Temporal variation of C and N turnover in soil after oilseed rape straw incorporation in the field: simulations with the soil-plant-atmosphere model DAISY

The Soil Organic Matter submodel of the soil-plant-atmosphere model DAISY was evaluated using data from one year field trials with and without incorporation of 8 t ha−1 rape straw into the soil. Periodic measurements of soil microbial biomass (C and N), mineral N and light particulate soil organic matter in the top 15 cm of the soil, and of soil CO2-evolution were made. The simulation of the temporary pattern of soil microbial biomass and mineral N was improved markedly by systematic modification of the default turnover rate coefficients, the substrate utilization efficiencies and the initial levels of soil microbial biomass.
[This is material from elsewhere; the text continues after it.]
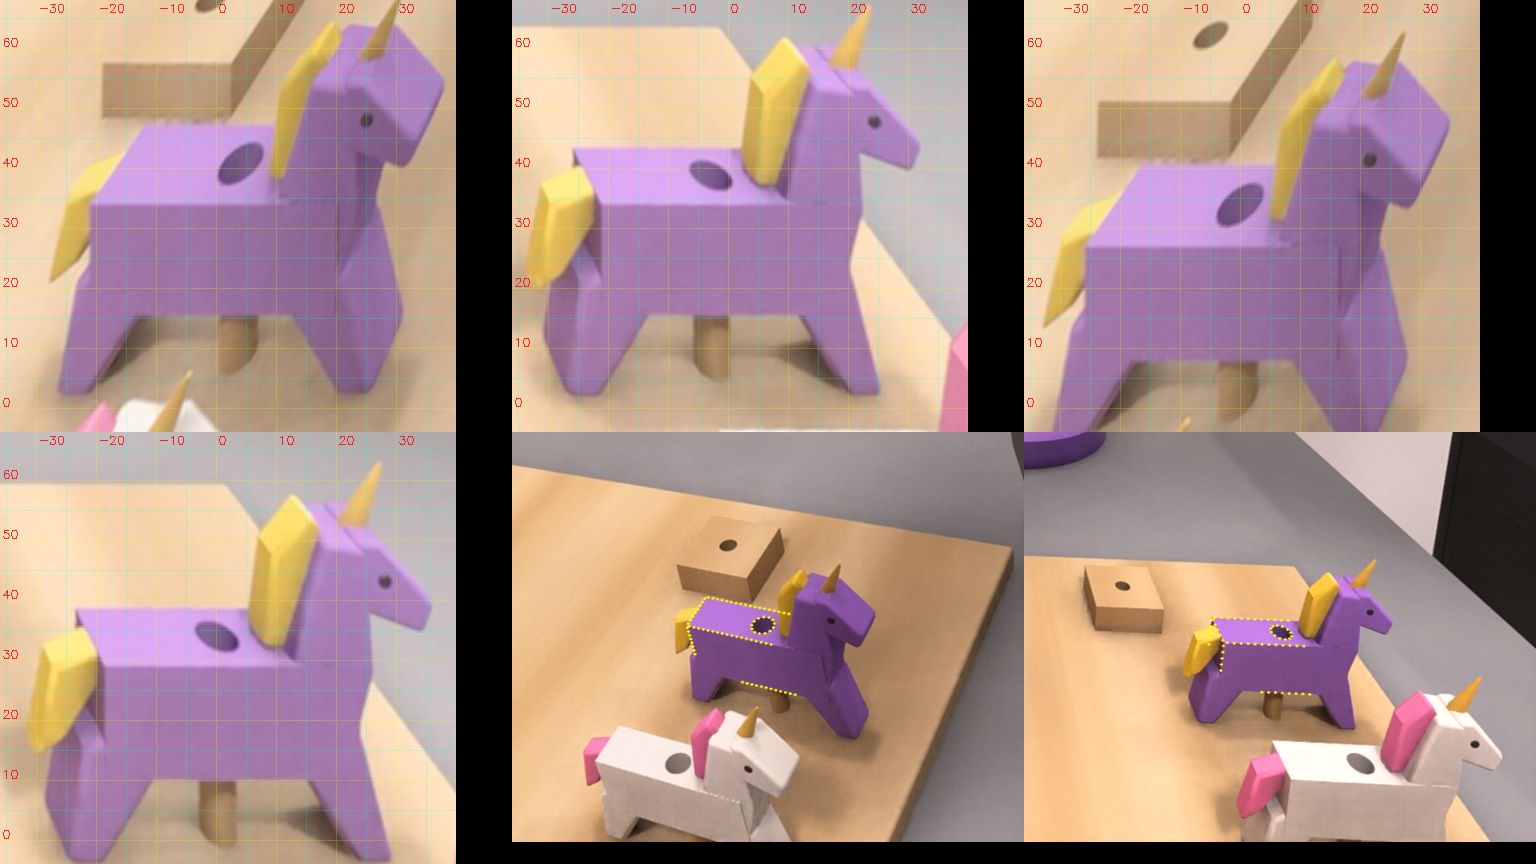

Metabolic quotients (qCO2) turnover rates of microbial biomass and substrate utilization efficiencies derived from the parametrization of the model were evaluated against literature data. The soil microbial biomass seems to be associated with the production of temporarily protected microbial residual products. The production of these residuals might be responsible for the nitrogen immobilization observed after incorporation of rape straw. In the early stage of rape straw decomposition, measured carbon in light particulate soil organic matter seemed to be represented by one of the added organic matter pools simulated in the DAISY model. We propose that turnover rate coefficients of microbial biomass and added organic matter obtained by fitting a model to measured values may be used as a tool to characterize the physiological state of microbial populations in their natural environment.